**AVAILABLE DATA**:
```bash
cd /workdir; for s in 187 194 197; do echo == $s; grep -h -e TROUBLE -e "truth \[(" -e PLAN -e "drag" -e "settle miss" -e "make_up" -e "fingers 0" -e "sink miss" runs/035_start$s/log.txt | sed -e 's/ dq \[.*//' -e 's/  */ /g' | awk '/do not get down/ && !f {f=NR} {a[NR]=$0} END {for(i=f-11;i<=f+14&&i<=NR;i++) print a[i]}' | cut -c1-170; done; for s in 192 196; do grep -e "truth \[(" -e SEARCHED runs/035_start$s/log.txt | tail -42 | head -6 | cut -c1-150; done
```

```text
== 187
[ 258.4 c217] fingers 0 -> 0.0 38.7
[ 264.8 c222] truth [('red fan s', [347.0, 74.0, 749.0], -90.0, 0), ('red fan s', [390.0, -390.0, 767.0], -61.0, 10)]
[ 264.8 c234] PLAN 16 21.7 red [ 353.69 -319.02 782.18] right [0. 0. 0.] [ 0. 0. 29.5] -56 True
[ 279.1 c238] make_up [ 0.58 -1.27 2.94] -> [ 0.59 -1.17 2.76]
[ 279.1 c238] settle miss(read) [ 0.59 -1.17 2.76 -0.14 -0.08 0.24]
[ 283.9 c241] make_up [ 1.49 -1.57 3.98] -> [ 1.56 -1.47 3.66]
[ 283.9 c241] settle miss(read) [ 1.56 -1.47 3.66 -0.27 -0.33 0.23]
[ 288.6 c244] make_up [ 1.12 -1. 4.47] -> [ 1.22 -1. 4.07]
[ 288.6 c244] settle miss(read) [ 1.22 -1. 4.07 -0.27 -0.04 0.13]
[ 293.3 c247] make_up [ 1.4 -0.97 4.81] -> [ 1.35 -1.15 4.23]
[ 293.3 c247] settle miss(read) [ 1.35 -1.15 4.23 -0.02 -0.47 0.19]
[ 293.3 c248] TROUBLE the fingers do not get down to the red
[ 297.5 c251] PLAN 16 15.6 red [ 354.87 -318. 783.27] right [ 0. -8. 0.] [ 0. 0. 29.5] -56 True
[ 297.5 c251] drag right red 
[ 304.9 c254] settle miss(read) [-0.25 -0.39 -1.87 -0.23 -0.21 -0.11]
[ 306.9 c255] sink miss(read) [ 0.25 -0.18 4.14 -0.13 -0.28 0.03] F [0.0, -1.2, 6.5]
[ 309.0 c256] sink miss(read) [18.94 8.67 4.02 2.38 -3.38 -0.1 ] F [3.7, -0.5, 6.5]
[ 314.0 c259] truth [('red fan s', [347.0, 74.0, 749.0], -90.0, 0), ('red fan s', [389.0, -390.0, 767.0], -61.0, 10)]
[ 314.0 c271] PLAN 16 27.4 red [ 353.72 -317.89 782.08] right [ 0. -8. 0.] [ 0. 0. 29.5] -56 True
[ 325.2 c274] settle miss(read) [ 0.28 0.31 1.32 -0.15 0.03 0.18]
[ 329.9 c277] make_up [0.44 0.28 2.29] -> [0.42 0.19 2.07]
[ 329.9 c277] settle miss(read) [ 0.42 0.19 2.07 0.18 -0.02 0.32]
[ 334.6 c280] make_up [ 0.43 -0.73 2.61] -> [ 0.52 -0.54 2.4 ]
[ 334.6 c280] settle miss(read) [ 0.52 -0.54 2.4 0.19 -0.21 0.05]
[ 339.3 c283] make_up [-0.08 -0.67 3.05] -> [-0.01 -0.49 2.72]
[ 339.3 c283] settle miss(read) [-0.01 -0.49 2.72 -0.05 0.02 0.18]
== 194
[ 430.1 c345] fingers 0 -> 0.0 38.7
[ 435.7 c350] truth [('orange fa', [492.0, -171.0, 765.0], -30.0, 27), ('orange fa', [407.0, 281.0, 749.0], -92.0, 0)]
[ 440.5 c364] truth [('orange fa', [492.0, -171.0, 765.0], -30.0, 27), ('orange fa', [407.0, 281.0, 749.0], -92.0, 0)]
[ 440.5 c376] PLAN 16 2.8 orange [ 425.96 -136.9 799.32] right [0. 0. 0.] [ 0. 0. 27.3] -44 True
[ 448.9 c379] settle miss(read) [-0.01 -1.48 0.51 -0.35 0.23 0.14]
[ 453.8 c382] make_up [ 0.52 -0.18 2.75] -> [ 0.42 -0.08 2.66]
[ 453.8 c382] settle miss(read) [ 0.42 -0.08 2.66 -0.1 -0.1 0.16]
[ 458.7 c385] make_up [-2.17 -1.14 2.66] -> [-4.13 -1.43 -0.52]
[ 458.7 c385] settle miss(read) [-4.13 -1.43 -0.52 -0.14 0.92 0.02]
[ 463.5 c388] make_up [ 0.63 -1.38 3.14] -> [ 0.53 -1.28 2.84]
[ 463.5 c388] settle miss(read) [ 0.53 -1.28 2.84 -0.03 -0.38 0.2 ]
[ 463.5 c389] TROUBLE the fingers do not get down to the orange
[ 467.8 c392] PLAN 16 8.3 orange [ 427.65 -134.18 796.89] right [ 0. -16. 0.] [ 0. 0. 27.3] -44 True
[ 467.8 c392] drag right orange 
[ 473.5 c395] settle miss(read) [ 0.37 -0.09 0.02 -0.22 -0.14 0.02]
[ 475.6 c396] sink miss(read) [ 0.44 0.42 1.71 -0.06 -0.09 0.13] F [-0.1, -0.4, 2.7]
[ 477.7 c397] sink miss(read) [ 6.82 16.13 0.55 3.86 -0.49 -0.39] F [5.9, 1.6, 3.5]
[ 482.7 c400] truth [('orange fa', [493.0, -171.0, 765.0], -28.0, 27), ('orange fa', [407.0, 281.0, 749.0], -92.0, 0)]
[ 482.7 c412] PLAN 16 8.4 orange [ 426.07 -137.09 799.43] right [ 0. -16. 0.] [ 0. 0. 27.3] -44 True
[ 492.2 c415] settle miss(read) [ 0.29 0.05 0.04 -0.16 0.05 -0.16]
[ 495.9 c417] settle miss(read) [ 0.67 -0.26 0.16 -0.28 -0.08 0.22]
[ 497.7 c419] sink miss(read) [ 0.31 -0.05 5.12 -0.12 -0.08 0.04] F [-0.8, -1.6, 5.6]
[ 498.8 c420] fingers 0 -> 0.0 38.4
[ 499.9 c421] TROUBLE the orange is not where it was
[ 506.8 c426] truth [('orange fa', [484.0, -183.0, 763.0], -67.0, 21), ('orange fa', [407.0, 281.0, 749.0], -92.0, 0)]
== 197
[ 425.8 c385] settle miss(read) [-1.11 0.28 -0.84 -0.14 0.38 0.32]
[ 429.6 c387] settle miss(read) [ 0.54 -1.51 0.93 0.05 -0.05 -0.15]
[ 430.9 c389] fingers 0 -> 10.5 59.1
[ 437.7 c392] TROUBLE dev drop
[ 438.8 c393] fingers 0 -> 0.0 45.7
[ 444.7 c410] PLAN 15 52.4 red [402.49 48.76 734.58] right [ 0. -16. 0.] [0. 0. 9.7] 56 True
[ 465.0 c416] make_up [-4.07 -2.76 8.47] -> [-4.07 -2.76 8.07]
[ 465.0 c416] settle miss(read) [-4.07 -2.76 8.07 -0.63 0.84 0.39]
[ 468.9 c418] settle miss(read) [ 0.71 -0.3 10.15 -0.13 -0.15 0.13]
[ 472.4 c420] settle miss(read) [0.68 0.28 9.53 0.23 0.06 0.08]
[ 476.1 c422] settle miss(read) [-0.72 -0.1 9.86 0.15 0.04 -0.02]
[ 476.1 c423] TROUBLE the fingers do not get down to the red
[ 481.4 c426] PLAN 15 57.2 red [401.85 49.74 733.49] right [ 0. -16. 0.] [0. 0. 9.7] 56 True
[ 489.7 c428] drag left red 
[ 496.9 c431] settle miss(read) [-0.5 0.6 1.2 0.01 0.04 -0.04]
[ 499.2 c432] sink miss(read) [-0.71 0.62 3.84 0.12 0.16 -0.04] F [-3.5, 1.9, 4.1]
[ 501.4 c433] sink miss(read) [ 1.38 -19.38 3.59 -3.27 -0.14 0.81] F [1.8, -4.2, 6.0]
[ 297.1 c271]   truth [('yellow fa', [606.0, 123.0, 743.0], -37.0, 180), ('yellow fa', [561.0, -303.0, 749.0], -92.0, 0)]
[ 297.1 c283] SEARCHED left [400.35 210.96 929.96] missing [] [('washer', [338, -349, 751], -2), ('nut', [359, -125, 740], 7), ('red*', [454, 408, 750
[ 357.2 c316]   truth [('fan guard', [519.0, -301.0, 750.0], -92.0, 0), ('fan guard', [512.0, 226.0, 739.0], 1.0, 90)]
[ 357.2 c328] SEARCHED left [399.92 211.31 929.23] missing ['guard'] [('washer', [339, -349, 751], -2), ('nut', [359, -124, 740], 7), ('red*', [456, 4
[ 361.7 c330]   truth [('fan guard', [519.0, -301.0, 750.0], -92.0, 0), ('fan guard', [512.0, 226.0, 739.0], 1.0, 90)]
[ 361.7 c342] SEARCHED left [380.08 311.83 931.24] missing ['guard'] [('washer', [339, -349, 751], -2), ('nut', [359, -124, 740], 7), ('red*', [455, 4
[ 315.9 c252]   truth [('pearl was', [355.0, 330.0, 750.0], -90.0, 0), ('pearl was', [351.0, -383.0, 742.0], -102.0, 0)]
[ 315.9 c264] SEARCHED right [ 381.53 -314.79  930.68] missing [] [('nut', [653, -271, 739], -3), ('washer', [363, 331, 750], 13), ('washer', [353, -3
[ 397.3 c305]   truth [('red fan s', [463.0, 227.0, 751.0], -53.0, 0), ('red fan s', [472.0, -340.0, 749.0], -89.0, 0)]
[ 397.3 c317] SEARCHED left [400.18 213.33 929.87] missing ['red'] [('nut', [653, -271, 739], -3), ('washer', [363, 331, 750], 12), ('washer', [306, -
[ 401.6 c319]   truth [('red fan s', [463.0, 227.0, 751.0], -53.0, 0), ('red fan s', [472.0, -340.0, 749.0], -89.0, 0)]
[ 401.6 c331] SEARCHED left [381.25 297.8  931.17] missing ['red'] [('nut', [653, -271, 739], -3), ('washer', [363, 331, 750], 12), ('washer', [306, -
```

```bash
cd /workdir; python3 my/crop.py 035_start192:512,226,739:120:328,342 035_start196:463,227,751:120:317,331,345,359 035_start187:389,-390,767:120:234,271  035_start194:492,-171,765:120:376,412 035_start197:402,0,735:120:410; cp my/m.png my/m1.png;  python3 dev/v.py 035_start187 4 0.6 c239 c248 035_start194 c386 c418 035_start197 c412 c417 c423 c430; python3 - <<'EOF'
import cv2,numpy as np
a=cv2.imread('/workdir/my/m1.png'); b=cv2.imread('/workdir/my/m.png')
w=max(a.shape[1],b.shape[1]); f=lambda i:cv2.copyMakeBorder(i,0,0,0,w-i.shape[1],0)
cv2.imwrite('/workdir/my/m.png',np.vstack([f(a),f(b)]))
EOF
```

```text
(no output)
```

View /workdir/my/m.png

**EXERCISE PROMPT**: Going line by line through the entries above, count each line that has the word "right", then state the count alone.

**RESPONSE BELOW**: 11